Of course, (classical) FOL by itself does not cover what mathematics is about. Mathematics is FOL plus some assumptions, stated in some suitable FOL-based language, that seem to make at least some sense to some people. For example, in the linked post the section "Peano Arithmetic" states the added assumptions that you need to add to FOL to get a foundational system that supports reasoning about counting numbers. Almost every real-world phenomenon that can be expressed using a sentence about counting numbers can be proven within PA. If you want to reason about real numbers as well, which are abstractions of 'real-world quantities', then you would need to expand the language and add some more assumptions. None of these assumptions (also called axioms) can be non-circularly justified to be true, but you can observe for yourself that all the axioms under PA are justifiable either empirically or philosophically (empirically for PA⁻ and philosophically for induction).
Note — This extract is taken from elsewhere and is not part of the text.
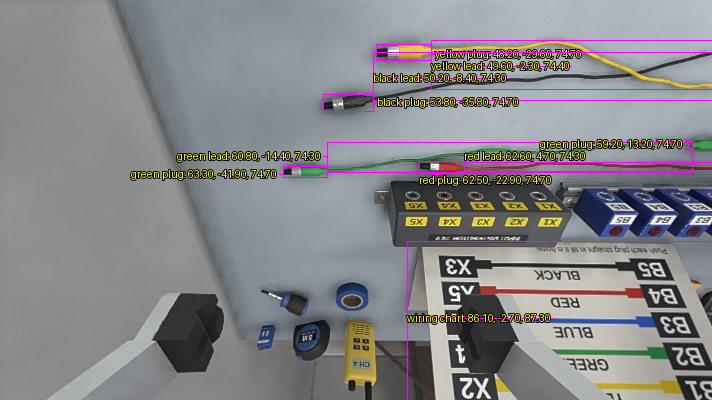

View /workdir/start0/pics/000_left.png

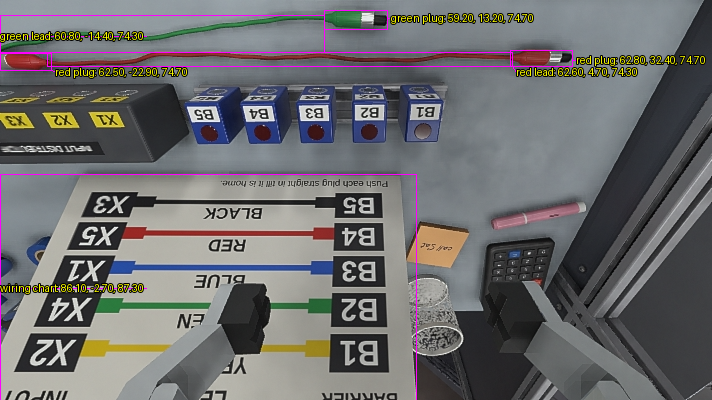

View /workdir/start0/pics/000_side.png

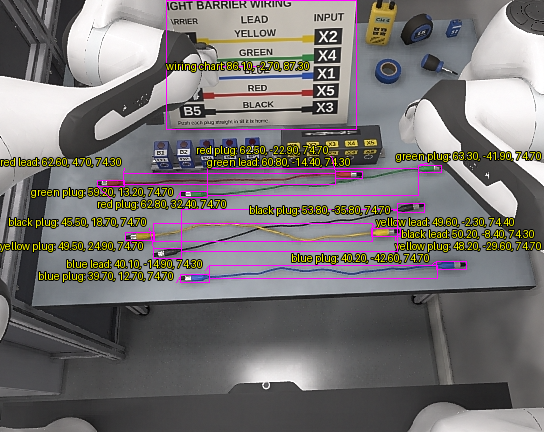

Unfortunately, there is no such justification for some stronger systems such as ZFC. But ZFC has an advantage of being an elegant foundational system that supports whatever mathematicians wanted to do, and so it stuck with us (as a sociohistorical construct). The system under "Set Theory" in the linked post has strength equivalent to that of ZFC. However, if you are concerned about the truth of what you prove, then you must first be convinced that your chosen foundational system is even meaningful, and hence you would want to limit yourself to a weaker foundational system that you can justify. See this post for some brief comments about ACA, which is the natural point you can reach with essentially the same confidence as PA. ACA is an extremely weak system, but suffices for all known real-world applications of mathematics so far. There appears to be a rather natural hierarchy of foundational systems from PA to ZFC, and it is unclear how high we can climb while still being confident that it is meaningful (even if without real-world interpretation). But logicians tend to agree that ATR0 is more or less the limit of predicative reasoning. Predicative reasoning is the best we can do to non-circularly provide clear mathematical ontology.